The microbiologists responsible for such claims were careful. They sterilised
the surfaces of their brick, coal, rock or other samples, broke them open
in scrupulously clean conditions, and tested only material from the interior;
nevertheless, few of their contemporaries accepted the implications of their
findings. The US Journal of Bacteriology for 1937 was host to a gentlemanly
dispute, a model for the present day, between Lipman and two microbiologists
from Washington State University in Pullman, over Lipman’s claims regarding
coal. His critics argued that recent permeation of bacteria into the samples
would explain his findings. His other claims were not overtly criticised,
but there may have been comparable circumstantial explanations. For example,
the bricks from San Luis Obispo, which contained organic matter, might well
have been damp enough on occasions for microcosms of successive bacterial
generations to have grown and died in situ almost indefinitely.

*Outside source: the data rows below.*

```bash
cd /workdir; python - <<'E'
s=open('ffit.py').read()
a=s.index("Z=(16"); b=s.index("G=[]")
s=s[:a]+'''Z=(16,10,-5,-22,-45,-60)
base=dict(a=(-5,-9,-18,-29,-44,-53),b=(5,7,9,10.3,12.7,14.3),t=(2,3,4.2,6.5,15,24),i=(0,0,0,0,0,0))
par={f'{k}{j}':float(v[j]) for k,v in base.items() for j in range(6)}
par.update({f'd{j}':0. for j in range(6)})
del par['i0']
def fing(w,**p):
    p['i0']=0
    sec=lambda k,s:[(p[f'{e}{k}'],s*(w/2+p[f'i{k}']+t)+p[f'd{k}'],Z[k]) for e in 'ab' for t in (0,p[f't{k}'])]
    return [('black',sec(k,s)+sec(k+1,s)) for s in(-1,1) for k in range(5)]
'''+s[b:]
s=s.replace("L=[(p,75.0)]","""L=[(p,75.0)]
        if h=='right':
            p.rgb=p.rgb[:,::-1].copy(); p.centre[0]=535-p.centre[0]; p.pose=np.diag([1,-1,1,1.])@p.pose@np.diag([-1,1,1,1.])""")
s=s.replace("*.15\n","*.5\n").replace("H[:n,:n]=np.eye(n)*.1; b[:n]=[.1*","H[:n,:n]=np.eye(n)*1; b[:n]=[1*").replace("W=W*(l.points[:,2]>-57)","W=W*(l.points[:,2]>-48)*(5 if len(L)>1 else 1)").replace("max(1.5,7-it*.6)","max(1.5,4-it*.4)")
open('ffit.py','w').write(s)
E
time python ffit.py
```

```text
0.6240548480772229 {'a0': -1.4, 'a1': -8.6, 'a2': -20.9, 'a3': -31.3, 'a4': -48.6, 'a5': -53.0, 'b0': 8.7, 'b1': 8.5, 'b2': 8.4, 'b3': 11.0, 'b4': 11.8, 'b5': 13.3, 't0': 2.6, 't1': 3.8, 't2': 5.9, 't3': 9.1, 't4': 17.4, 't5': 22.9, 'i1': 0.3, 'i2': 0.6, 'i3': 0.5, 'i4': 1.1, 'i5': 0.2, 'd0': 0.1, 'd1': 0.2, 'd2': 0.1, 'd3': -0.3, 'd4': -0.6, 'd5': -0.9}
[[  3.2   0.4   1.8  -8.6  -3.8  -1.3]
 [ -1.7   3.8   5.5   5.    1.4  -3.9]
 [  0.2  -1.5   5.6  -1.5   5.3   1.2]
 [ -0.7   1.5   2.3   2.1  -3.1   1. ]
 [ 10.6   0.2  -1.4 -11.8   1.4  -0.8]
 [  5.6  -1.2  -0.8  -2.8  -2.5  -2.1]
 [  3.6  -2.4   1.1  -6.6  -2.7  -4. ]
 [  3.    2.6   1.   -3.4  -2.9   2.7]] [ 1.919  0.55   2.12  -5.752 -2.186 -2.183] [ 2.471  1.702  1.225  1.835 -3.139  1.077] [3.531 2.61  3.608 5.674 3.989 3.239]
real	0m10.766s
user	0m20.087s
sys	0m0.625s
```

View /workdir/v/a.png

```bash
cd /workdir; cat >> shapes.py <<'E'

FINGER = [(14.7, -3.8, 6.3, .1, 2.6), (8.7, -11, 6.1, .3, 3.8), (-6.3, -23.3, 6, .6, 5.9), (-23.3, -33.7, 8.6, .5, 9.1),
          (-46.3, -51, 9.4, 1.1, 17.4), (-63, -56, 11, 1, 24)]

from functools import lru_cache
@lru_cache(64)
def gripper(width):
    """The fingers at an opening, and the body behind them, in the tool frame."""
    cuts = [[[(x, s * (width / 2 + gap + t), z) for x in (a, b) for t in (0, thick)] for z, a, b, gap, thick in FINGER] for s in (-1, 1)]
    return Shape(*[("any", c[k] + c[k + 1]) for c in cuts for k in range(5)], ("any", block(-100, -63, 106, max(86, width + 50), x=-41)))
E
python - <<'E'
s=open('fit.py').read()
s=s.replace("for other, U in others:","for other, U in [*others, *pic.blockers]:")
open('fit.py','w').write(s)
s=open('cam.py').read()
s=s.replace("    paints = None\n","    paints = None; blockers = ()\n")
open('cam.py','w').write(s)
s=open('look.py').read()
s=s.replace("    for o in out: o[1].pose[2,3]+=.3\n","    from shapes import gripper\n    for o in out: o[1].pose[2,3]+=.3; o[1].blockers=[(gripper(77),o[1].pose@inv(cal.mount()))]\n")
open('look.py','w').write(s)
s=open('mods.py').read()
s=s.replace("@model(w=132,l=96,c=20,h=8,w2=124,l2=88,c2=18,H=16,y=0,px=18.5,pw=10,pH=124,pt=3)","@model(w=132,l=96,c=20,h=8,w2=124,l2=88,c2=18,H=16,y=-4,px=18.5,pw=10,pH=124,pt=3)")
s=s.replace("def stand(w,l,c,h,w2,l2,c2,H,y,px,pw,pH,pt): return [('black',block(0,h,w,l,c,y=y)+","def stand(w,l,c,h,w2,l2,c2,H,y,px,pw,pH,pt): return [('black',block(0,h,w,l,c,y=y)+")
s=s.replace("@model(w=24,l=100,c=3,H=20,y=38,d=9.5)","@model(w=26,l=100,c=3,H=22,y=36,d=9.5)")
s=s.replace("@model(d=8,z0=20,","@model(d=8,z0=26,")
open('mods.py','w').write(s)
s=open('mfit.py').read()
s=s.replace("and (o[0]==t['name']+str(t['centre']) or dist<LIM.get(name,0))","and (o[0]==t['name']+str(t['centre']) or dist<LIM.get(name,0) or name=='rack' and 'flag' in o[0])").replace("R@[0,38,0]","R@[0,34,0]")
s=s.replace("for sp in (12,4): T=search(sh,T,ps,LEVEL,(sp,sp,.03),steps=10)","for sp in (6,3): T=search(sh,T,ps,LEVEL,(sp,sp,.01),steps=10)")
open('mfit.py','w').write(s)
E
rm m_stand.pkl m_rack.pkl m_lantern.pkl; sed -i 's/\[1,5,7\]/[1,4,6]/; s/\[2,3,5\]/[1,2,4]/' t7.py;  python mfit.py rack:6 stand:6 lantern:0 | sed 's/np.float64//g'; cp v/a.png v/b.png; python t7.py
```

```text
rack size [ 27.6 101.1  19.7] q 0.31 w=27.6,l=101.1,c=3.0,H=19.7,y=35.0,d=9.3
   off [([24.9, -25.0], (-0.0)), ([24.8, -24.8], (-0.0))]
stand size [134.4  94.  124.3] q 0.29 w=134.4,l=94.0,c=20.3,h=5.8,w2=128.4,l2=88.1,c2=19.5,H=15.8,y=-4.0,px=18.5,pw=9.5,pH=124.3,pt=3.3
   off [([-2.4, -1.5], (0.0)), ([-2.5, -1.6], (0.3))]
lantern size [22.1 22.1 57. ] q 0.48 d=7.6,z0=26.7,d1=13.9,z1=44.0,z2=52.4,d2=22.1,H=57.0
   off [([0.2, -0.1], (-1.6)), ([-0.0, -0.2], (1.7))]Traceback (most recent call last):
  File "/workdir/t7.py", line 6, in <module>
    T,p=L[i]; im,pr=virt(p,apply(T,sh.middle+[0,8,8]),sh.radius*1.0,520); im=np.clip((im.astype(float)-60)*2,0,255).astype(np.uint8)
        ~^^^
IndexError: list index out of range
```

In other cases, even the precautions of experienced microbiologists
might not have been sufficient to exclude extraneous bacteria at all stages
of the operations. Microbes can multiply on imperceptible traces of organic
matter; they can survive, and even thrive, in minute films of water on particles;
and they are carried about in the air in tiny droplets. Bacteria penetrate
the microscopic pores in rocks and sediments if these are damp, carried
by capillary flow or actively swimming through the channels. Some bacteria,
such as Desulfovibrio, could travel between 0.5 and 13 metres a year in
a deep oil formation, according to Claude ZoBell of the Scripps Institution
of Oceanography in La Jolla, California.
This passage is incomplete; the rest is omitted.